Hajipur is a village in Dih block of Rae Bareli district, Uttar Pradesh, India. It is located 37 km from Raebareli, the district headquarters. As of 2011, it has a population of 1,387 people, in 246 households. It has one primary school and no healthcare facilities. It belongs to the nyaya panchayat of Ahora Rampur.

The 1951 census recorded Hajipur as comprising 8 hamlets, with a total population of 513 people (252 male and 261 female), in 111 households and 97 physical houses. The area of the village was given as 558 acres. 25 residents were literate, 19 male and 6 female. The village was listed as belonging to the pargana of Parshadepur and the thana of Salon.

The 1961 census recorded Hajipur as comprising 8 hamlets, with a total population of 579 people (285 male and 294 female), in 123 households and 118 physical houses. The area of the village was given as 558 acres.

The 1981 census recorded Hajipur as having a population of 744 people, in 150 households, and having an area of 218.53 hectares. The main staple foods were given as wheat and bajra.

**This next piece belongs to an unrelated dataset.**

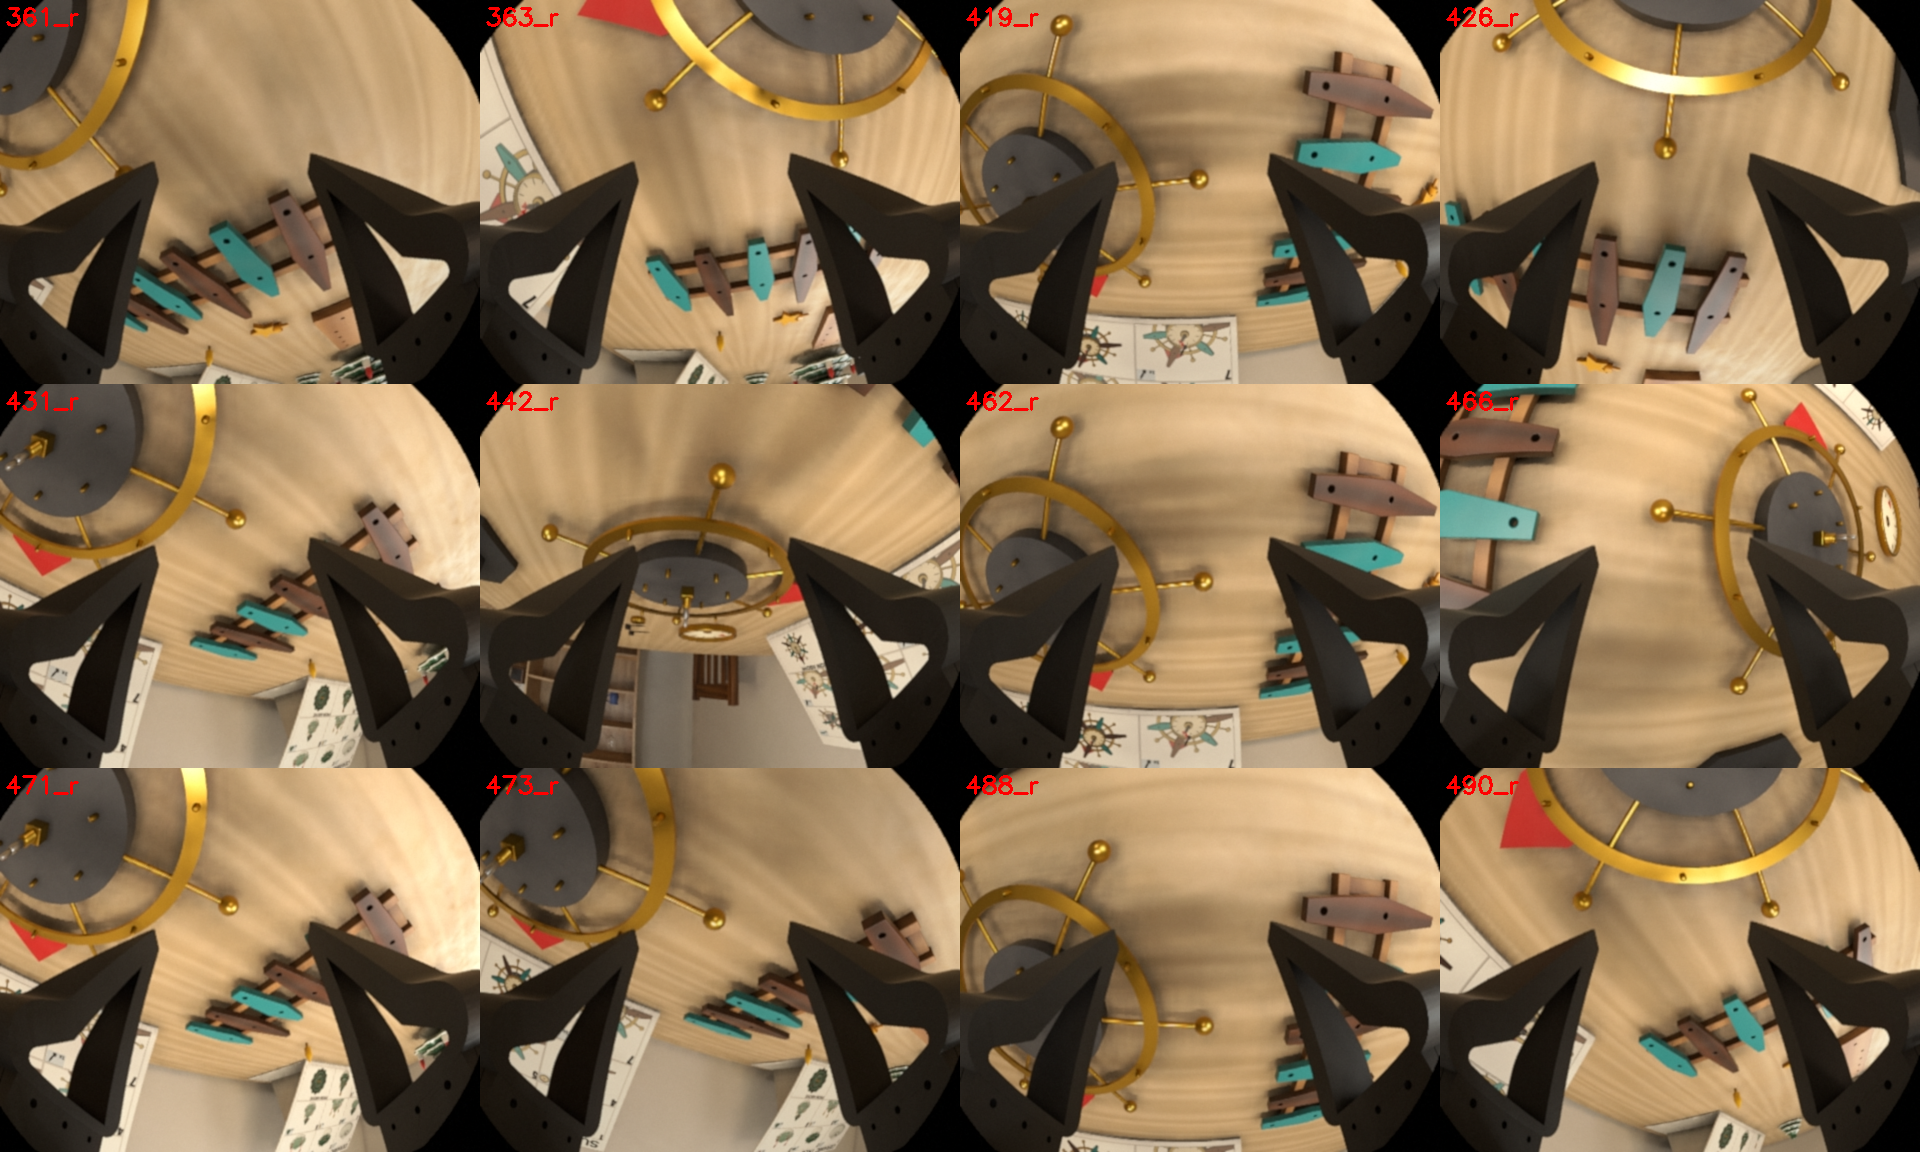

The 1991 census recorded Hajipur as having a total population of 877 people (443 male and 434 female), in 177 households and 177 physical houses. The area of the village was listed as 219 hectares. Members of the 0-6 age group numbered 195, or 22% of the total; this group was 50% male (97) and 50% female (98). Members of scheduled castes made up 16% of the village's population, while no members of scheduled tribes were recorded. The literacy rate of the village was 32% (216 men and 64 women). 231 people were classified as main workers (199 men and 32 women), while 80 people were classified as marginal workers (1 man and 79 women); the remaining 566 residents were non-workers. The breakdown of main workers by employment category was as follows: 198 cultivators (i.e. people who owned or leased their own land); 7 agricultural labourers (i.e. people who worked someone else's land in return for payment); 2 workers in livestock, forestry, fishing, hunting, plantations, orchards, etc.; 0 in mining and quarrying; 4 household industry workers; 6 workers employed in other manufacturing, processing, service, and repair roles; 0 construction workers; 0 employed in trade and commerce; 1 employed in transport, storage, and communications; and 13 in other services.